すくなくとも、炭十郎パパと同じくらいの優しさと、喧吾お祖父ちゃんと同じくらいの強さを持っている男じゃなきゃ問題外。出直してきなさいと、見合い相手を玄関先で蹴り飛ばしてやりましょう。
と、以前夕飯時にそんな愚痴をもらしたら。
『ガッハッハっ、なら儂が第一の壁じゃのう! 腕を訛らせるわけにいかぬわ!!』
と、もう七十も半ばの喧吾お祖父ちゃんが更に元気になりました。この調子では当分、私の手で見送る日は来ないでしょうね。私が生まれる前に亡くなってしまったお婆ちゃんに、あの世から憎まれ口を言われそうです。
そして、そんな冗談のような会話は。
何時の間にか神藤神社の名物として、私の前に実現してくれやがったのです。
「はいはい、お守りもお札も沢山あるから。押すんじゃないわよー」
男共は私からお守りやお札を買うと、脇の広場で待つ試練へ真っ向から挑んでゆきます。表向きは、宮司である喧吾お祖父ちゃんが信者の皆さんと相撲で交流する。という名目ですが、
「最近の若いもんは、まったくもって鍛え方が足らんの。その程度では可愛い孫娘はやれんぞっ!? 次ぃ!!」
その実、過激なほど危険なお見合いでもありました。
結果は火を見るよりも明らか。歴戦の僧兵である喧吾お祖父ちゃんにかなう男性など、そうはいません。
私はそんな屍の山を横目で眺めながら、心の中でため息をつきました。
(まったくもって情けない、もう少しまともな男はいないのかしら?)
まぁ、仮に祖父の眼鏡に叶う男が現れたって、今度は私がボコボコにしてあげますけどね。
私の容姿しか見ないような男共では、決して私の心は動かせない。彼等はその事実に何時気づくのでしょうかねぇ。
しかして最近は喧吾お祖父ちゃんの活躍もあり、挑戦者の数も減ってきています。ですが巫女姿の私からお守りを買う男共の数は減っていません。

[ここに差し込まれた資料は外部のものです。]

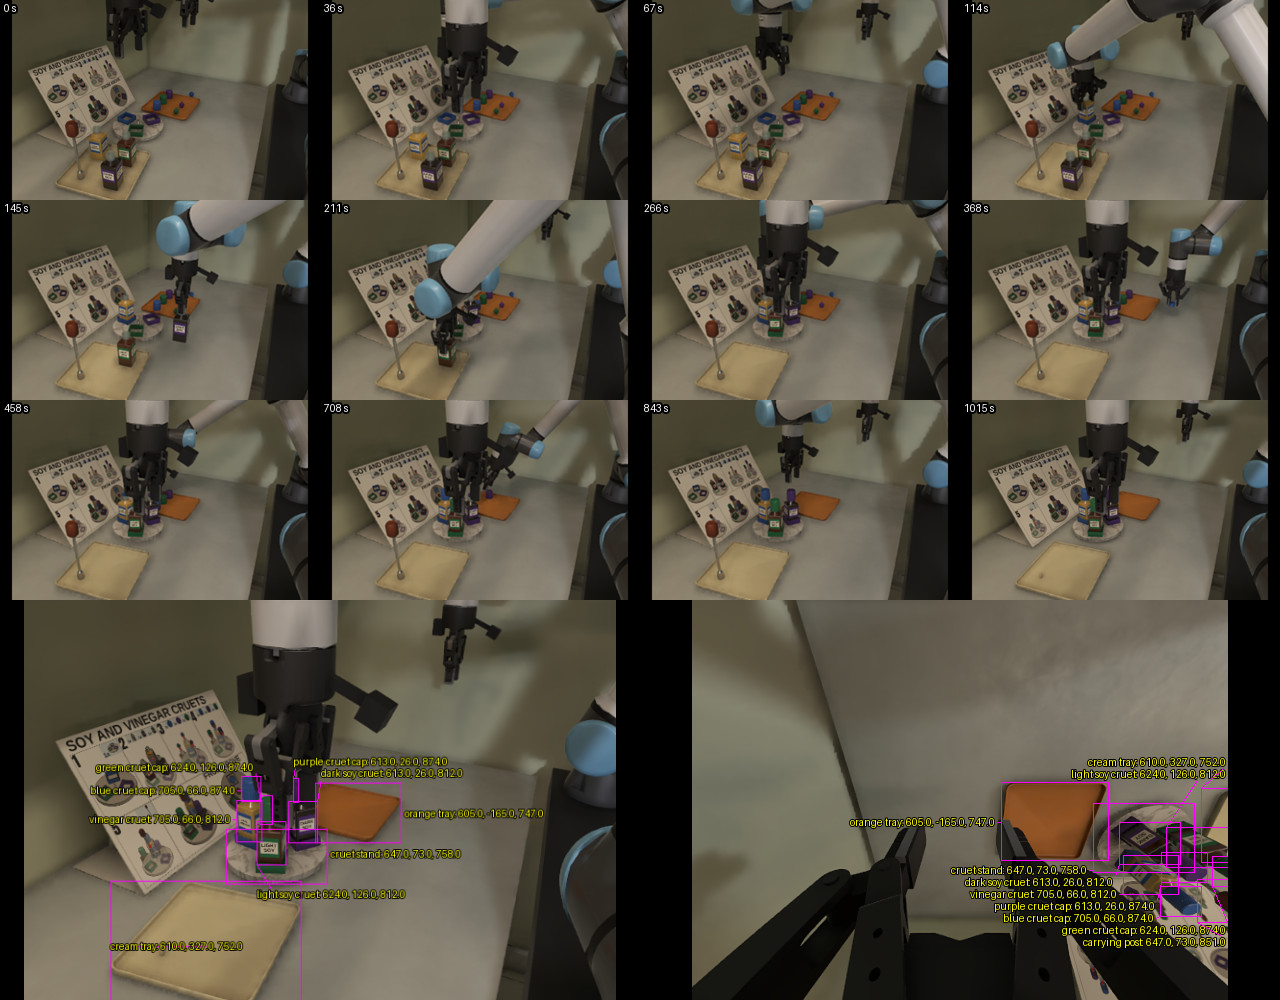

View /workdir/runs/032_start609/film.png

その代わりと言ってはなんですが、男達の私を見る目が何故か妙な感じに変わりつつあるのはどういう事態なのでしょうか。
「ん~~、なんていうか観音様? 菩薩様?? というか、女神様???」
そんな私の悪い予感を、ひょいと売店に顔を覗かせた華音ママが的確に言い当てます。
「やめて、鳥肌がたつから本当にやめて…………」
「お伊勢さんの女神様♪ その名も神藤久遠ちゃん! 良い呼び名じゃない?」
「内宮から本気で怒られるわよ!」
ウチは外宮なのです。内宮より目立ってどうすんのって話なのです。
何より、語り部の私からすれば運命の相手など分かりきっているのですから。こんなところで運命の出会いがあるわけもなく。
時は神無月。
私にとっても、一年の総決算とも言える大舞台がせまっていました。
そう、
◇
神嘗祭という言葉に馴染みのない各々方もいらっしゃるでしょうし、少しだけ説明させていただきます。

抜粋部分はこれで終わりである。